Writing Intensive Teaching

Instructor provided feedback
Other
Peer review
Students will insert questions and/or comments referred to as "comment bubbles" in their papers during the writing process using the comment function in Microsoft Word. The instructor and TA respond to these questions and comments. Students use the responses to revise their papers.
The major writing assignments (i.e., Cultural Humility and Social/Economic Justice paper) do not involve group writing. One of the in-class writing assignments, the mini script writing, involves group writing.
Groups write "mini-scripts" as a group for a scene depicting a misunderstanding, stereotyping, or discrimination to understand how to use theater to facilitate difficult dialogue using an arts-based approach.

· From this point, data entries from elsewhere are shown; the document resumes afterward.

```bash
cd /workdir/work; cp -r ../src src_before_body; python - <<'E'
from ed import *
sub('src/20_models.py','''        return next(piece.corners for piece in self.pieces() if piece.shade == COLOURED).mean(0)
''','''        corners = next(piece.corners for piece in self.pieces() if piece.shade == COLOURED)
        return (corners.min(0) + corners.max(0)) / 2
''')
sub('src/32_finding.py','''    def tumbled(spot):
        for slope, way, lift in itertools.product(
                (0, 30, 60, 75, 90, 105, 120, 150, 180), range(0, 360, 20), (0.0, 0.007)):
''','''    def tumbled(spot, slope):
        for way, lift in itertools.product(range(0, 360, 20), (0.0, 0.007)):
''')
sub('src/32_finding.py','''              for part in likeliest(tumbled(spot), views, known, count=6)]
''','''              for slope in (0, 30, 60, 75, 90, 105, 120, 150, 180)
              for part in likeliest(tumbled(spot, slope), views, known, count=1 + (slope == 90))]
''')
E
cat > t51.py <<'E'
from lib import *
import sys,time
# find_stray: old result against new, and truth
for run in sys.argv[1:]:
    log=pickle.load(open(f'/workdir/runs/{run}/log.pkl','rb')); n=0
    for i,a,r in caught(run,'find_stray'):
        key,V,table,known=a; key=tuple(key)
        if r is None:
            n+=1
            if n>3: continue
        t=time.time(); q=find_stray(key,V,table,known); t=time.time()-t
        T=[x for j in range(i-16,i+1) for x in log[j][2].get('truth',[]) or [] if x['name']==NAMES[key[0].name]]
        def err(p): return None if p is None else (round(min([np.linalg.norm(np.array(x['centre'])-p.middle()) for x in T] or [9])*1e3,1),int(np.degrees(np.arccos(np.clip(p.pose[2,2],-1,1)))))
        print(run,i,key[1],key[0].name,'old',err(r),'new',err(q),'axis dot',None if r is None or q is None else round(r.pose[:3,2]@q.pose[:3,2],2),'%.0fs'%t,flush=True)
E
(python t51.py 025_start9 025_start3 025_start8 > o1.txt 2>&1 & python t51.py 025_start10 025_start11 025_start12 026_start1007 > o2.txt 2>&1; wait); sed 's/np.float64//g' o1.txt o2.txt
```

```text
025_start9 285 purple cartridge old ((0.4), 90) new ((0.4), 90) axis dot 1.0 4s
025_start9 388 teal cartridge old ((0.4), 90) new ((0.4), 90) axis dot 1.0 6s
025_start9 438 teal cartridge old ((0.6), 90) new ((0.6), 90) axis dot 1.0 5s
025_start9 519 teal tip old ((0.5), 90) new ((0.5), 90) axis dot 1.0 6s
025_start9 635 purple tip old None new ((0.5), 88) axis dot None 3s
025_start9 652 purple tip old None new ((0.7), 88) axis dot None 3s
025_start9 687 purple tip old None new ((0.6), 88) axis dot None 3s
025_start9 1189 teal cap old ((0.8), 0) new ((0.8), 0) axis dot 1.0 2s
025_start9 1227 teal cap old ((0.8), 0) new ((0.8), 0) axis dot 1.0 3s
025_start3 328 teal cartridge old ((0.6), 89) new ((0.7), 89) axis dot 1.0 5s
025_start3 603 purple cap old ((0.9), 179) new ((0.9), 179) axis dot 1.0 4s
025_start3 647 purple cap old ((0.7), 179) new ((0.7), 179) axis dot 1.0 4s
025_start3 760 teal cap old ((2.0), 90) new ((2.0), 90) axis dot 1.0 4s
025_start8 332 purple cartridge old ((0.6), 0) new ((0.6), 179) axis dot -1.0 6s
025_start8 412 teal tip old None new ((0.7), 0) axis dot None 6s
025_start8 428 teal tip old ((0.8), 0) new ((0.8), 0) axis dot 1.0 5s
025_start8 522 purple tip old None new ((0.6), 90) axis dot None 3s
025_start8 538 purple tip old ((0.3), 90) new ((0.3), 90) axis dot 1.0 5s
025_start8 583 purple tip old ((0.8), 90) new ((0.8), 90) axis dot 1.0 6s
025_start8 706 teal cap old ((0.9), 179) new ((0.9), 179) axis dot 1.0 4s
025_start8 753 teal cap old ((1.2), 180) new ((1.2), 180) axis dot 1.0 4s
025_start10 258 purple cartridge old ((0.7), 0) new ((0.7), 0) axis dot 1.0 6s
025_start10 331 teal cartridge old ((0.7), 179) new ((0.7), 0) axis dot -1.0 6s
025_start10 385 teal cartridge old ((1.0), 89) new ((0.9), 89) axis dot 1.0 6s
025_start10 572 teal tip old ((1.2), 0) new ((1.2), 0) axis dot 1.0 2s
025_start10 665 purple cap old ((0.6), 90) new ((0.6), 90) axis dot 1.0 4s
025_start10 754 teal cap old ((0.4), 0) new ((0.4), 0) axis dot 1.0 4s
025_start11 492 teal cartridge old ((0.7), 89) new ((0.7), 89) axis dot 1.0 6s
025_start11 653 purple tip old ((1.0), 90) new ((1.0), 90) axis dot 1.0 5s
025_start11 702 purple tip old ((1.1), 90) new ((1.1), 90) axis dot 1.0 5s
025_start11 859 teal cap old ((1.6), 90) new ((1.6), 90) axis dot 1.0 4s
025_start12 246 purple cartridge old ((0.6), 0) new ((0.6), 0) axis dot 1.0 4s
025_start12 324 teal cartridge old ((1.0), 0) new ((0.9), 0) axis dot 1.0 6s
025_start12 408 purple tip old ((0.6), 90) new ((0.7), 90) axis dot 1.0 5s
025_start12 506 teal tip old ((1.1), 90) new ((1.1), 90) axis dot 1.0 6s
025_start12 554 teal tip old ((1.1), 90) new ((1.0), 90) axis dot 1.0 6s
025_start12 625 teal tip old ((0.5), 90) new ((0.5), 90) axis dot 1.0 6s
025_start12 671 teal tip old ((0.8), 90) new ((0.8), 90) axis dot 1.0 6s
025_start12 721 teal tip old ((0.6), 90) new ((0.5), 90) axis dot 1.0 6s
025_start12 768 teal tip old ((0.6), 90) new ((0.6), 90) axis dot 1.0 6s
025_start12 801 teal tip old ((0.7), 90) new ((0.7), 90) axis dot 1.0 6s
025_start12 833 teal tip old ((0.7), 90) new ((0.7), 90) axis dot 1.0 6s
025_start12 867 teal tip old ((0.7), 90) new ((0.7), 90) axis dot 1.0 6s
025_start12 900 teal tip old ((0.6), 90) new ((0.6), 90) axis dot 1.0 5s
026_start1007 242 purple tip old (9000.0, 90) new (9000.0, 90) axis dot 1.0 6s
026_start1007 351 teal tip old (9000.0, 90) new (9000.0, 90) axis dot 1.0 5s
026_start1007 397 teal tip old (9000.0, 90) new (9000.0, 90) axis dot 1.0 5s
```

We have a considerable amount of group activities in this course. In these discussion groups,
students will be given a different a role as speaker, listener, or observer. The students will
alternate roles to facilitate discussion. Then, students reflect on the experience in individual in-class writing assignments. The instructor collects all in-class writing assignments for review.
Given the nature of the topics addressed in class, every written assignment will avail itself to a host of student interpretations. Given the critical importance of honest reflection, and the fact that there are no right or easy answers, all submitted responses are acceptable so long as students present articulate, supported, and well-reasoned arguments. One of the aims of this course is to encourage self-reflection and discussion in papers and in class on topics on which there may be considerable disagreement (e.g., purpose of Black Lives Matter movement, ban on refugees from Muslim-majority countries). Students will be encouraged to write beyond "This reading made me feel ___" and demonstrate their understanding and application of course concepts. In addition, students are expected to us culturally-sensitive and person-first language to demonstrate increased sensitivity toward vulnerable and oppressed populations. For instance, increased sensitivity in writing can be observed when students use language that describes vulnerable populations such as "people with depression" rather than "depressed people". In addition, students will learn how to recognize the narrative of personal responsibility (e.g., narrative that puts the blame or responsibility on the person to get out of poverty) and be expected to think in complex, multidisciplinary ways to analyze how social and economic factors affect the conditions people live in and how community and policy-level efforts are necessary for large-scale social change.
The Cultural Humility reflective essay is assigned early in the semester. The final paper, the Social/Economic Justice Issue Paper, is broken up into parts throughout he semester to facilitate the writing process and reduce the amount of workload students have at the end of the term. The Social/Economic Justice Issue Paper goes through multistage revisions. The first part is a full draft of the paper that includes a thesis statement. The instructor and TA review and provide feedback for substantial revision. The second part is a draft used for a structured, in-class peer-review. Students use peer feedback to substantially revise the paper. The third part is the final paper that incorporates both instructor/TA and peer feedback.
90
%
 
1
The instructor will work with a masters student passionate about the topic of social justice and interested in writing and teaching. In preparation for the semester, the instructor reviews the course goals and objectives, assignment guidelines, and metacognitive activities with the TA. The TA is also required to attend the course at least once a week in order to understand the course concepts in the same way the students are. The TA is also selected based on experience facilitating group dialogue to elicit multiple interpretations from students.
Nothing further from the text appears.